Actually, he’s from New York but goes to school in Homer, AK (!). He wants to be a screenwriter. I asked what he listens to and he took a tape out of his Walkman that said “this is just goth enough” and showed me the case (it was a mix). Then he said I could listen to it and mail it back to him. Then before he went he said if I really liked it, I could just keep it and make Anita a copy. I told him it was really hard for me to give the picture back and he said he’d make me a color photocopy of it.
This was just such an incredible thing to have happened, especially in New York. Brad said that living in Alaska for a year changed him, that a year ago he wouldn’t have been able to approach us like that. Well, my evening was made, and before we even got to The Bank.

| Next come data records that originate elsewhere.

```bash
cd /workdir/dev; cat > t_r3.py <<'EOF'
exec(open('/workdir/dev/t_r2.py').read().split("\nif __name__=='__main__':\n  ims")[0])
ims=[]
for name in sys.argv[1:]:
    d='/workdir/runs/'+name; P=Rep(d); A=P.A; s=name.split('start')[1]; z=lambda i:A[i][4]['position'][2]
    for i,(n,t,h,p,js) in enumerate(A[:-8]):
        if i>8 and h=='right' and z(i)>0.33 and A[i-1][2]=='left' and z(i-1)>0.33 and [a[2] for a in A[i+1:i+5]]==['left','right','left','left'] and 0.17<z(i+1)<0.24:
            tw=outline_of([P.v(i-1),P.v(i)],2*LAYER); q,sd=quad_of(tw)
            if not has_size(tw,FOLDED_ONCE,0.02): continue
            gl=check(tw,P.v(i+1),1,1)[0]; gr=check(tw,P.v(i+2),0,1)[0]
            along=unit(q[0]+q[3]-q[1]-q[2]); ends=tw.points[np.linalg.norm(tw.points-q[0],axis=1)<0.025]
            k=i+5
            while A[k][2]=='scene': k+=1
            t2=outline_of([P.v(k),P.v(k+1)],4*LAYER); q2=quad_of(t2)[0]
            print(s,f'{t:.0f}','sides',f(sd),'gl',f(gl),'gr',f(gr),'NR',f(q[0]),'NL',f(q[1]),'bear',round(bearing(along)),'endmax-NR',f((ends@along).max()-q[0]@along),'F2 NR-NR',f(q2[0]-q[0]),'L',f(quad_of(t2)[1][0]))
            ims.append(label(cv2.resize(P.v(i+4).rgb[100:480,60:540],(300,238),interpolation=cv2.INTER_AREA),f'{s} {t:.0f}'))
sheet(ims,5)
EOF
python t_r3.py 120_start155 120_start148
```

[Talk about meeting cute. For a girl who grew up on a steady diet of fantastical tales of modern romance, having something like this happen was a dangerous affirmation on two fronts. First, it made me believe that if something like this could happen, that all of those movies I watched, all the love stories I absorbed and fell in love with myself, were real. Second, it made me believe that the rest of my life could be like a movie: well-scripted, perfectly-timed and plotted, and (most importantly, but of course) romantic. It's dangerous for something like this to happen to someone so young and prone to flights of fancy, but also tremendously wonderful. I'd pay the price with many doses of reality later on.]
But before that, a few words on my birthday. It’s the best one I can remember. I love being 18. On Friday my parents took me to Atlantic City where I was able to sneak into a casino (the Showboat) and gamble for hours at this computer that had 10 different games. I lost but it was still fun. In the evening we had a lovely dinner at Nino’s, where I got a bit drunk on Margaritas and Frangelico. It was a great day. Yesterday was cooler, though!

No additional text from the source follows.